Deferred tax liabilities has not been provided on the undistributed profit of affiliates, as it is deemed that any
distributions will not give rise to tax liabilities.
Deferred tax assets have not been provided for losses of subsidiaries except for those expected to be realized.
12. Shareholders Equity
The changes in the number of issued shares of common stock during the years ended March 31, 2000, 2001 and 2002 are
as follows: Number of shares
2000 2001 2002
Balance at beginning of year 1,884,139,404 1,962,939,607 1,977,227,929
Exercise of warrants 58,018,995 11,488,174
Conversion of convertible bonds 20,781,208 2,800,148 19,452,895
Increase arising from exchange offer procedures ——5,281,848
Balance at end of year 1,962,939,607 1,977,227,929 2,001,962,672
The issuance of shares upon the conversion of convertible bonds and the exercise of stock purchase warrants is
accounted for by crediting an amount equal to at least 50% of the amount of each issuance to the common stock account
and the balance to the capital surplus account in accordance with a provision of the Commercial Code of Japan, which
became effective October 1, 1982.
Appropriations of retained earnings for the year ended March 31, 2002, which included year-end cash dividends of
¥5,004 million ($37,624 thousand), were recorded on the Company’s statutory books of account after approval at the
Annual Shareholders’ Meeting held on June 25, 2002, and will be included in the following year’s consolidated balance
sheet.
An increase arising from exchange offer procedures during the year ended March 31, 2002 reflected the issuance of
stock which the Company made Fujitsu Systems Construction Ltd., a wholly owned subsidiary.
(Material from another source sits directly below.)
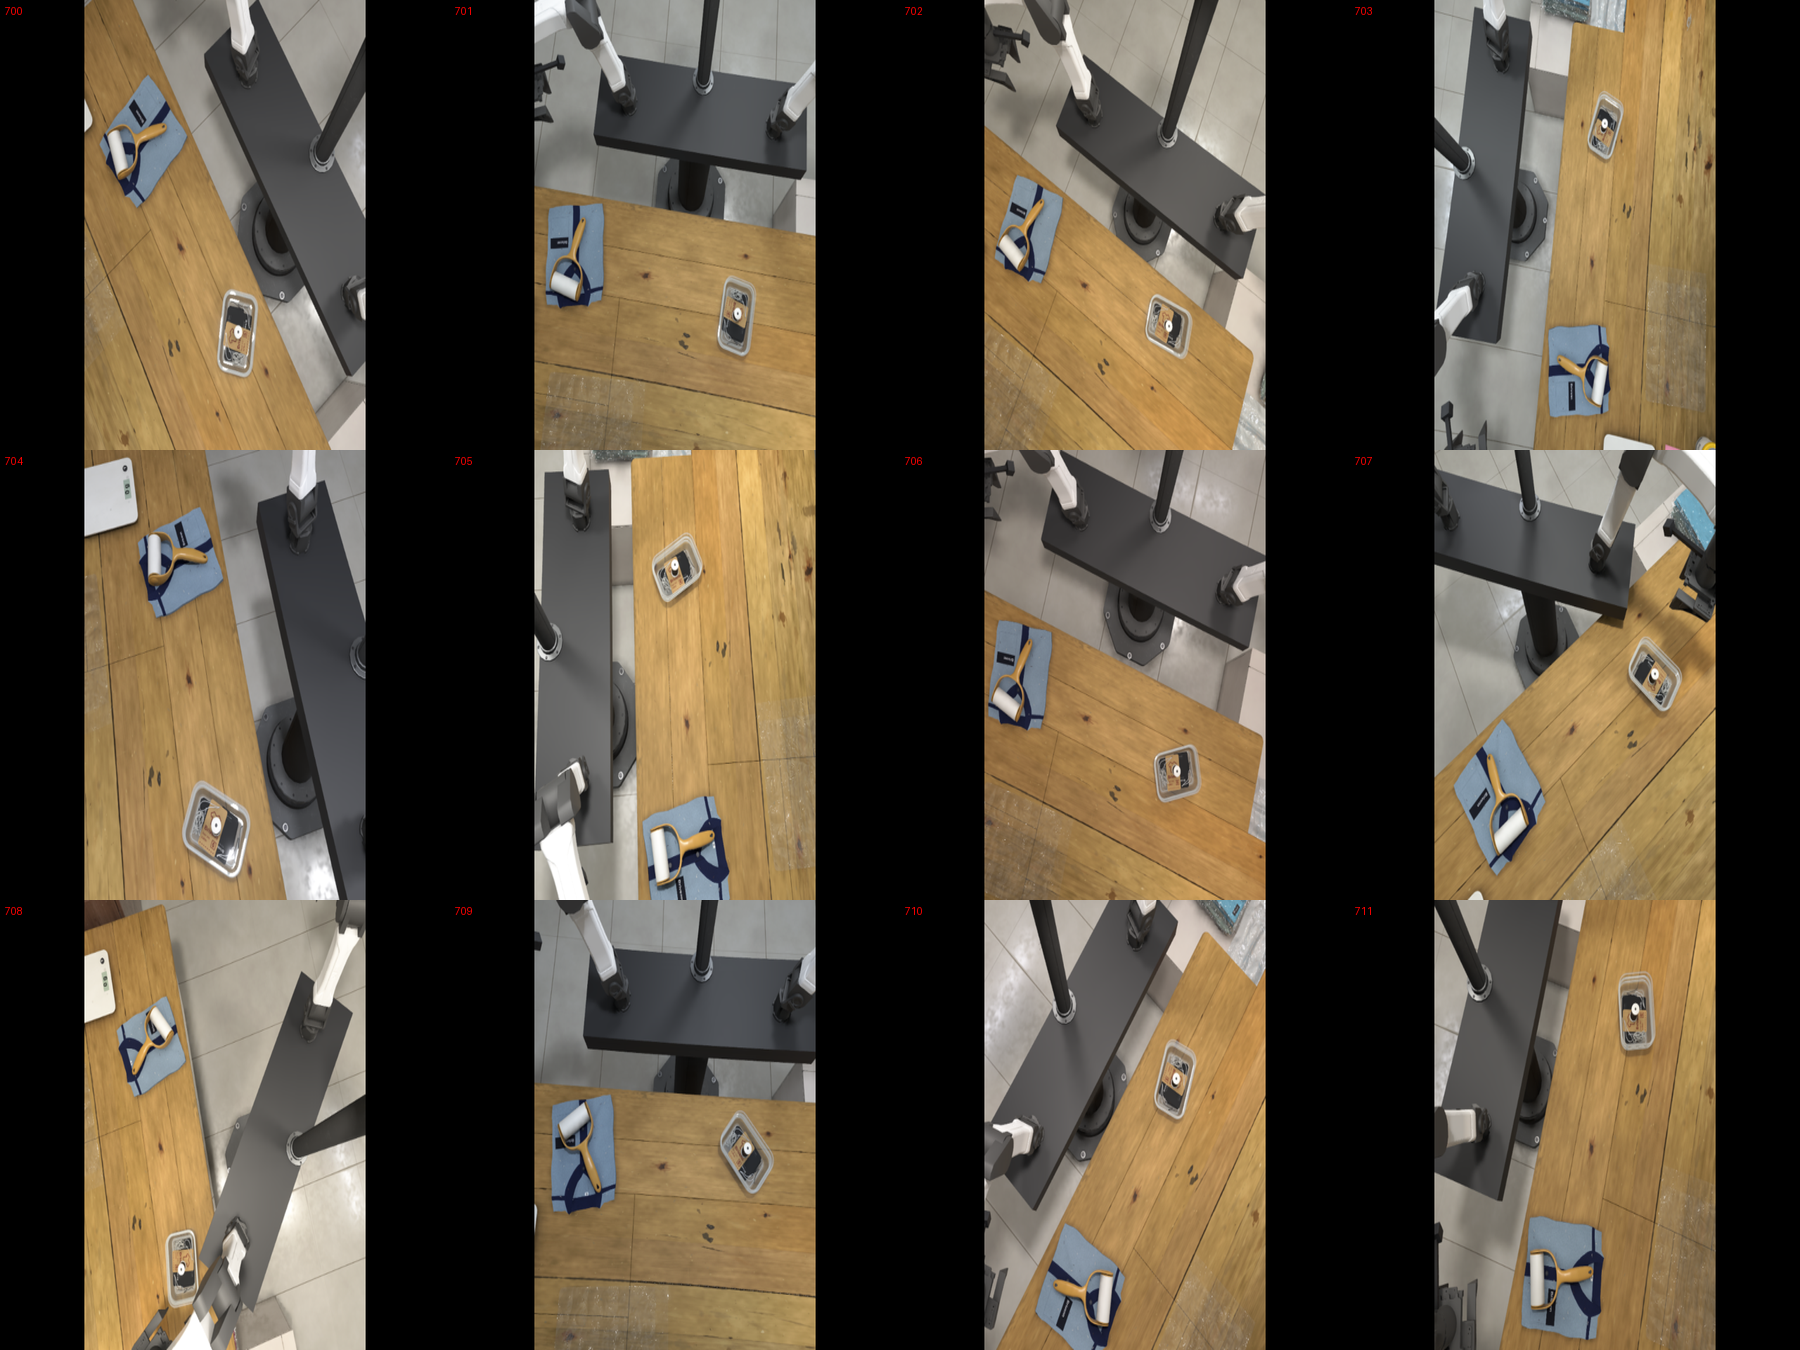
13. Commitments and Contingent Liabilities
Commitments outstanding at March 31, 2002 for purchases of property, plant and equipment were approximately
¥18,454 million ($138,752 thousand).
Contingent liabilities for guarantee contracts amounted to ¥47,686 million ($358,541 thousand) at March 31, 2002. Of
the total contingent liabilities, guarantees given for employees’ housing loans were ¥20,877 million ($156,970 thousand)
in the aggregate and for credit facilities arranged for telecom equipment sales to China were ¥6,385 million ($48,008
thousand).
14. Derivative Financial Instruments
Purpose of Derivative Trading
The Group enters into derivative transactions related to foreign currency exchange rates and interest rates in order to
reduce their risk exposure arising from fluctuations in these rates, to reduce the cost of the funds financed, and to improve
their return on invested funds.
Basic Policies for Derivative Trading
The Group basically enters into derivative transactions only to cover their actual requirements for the effective
management of receivables/liabilities, and not for speculative or dealing purposes.
The Group, in principle, has no intention to use derivative financial instruments that would increase market risks.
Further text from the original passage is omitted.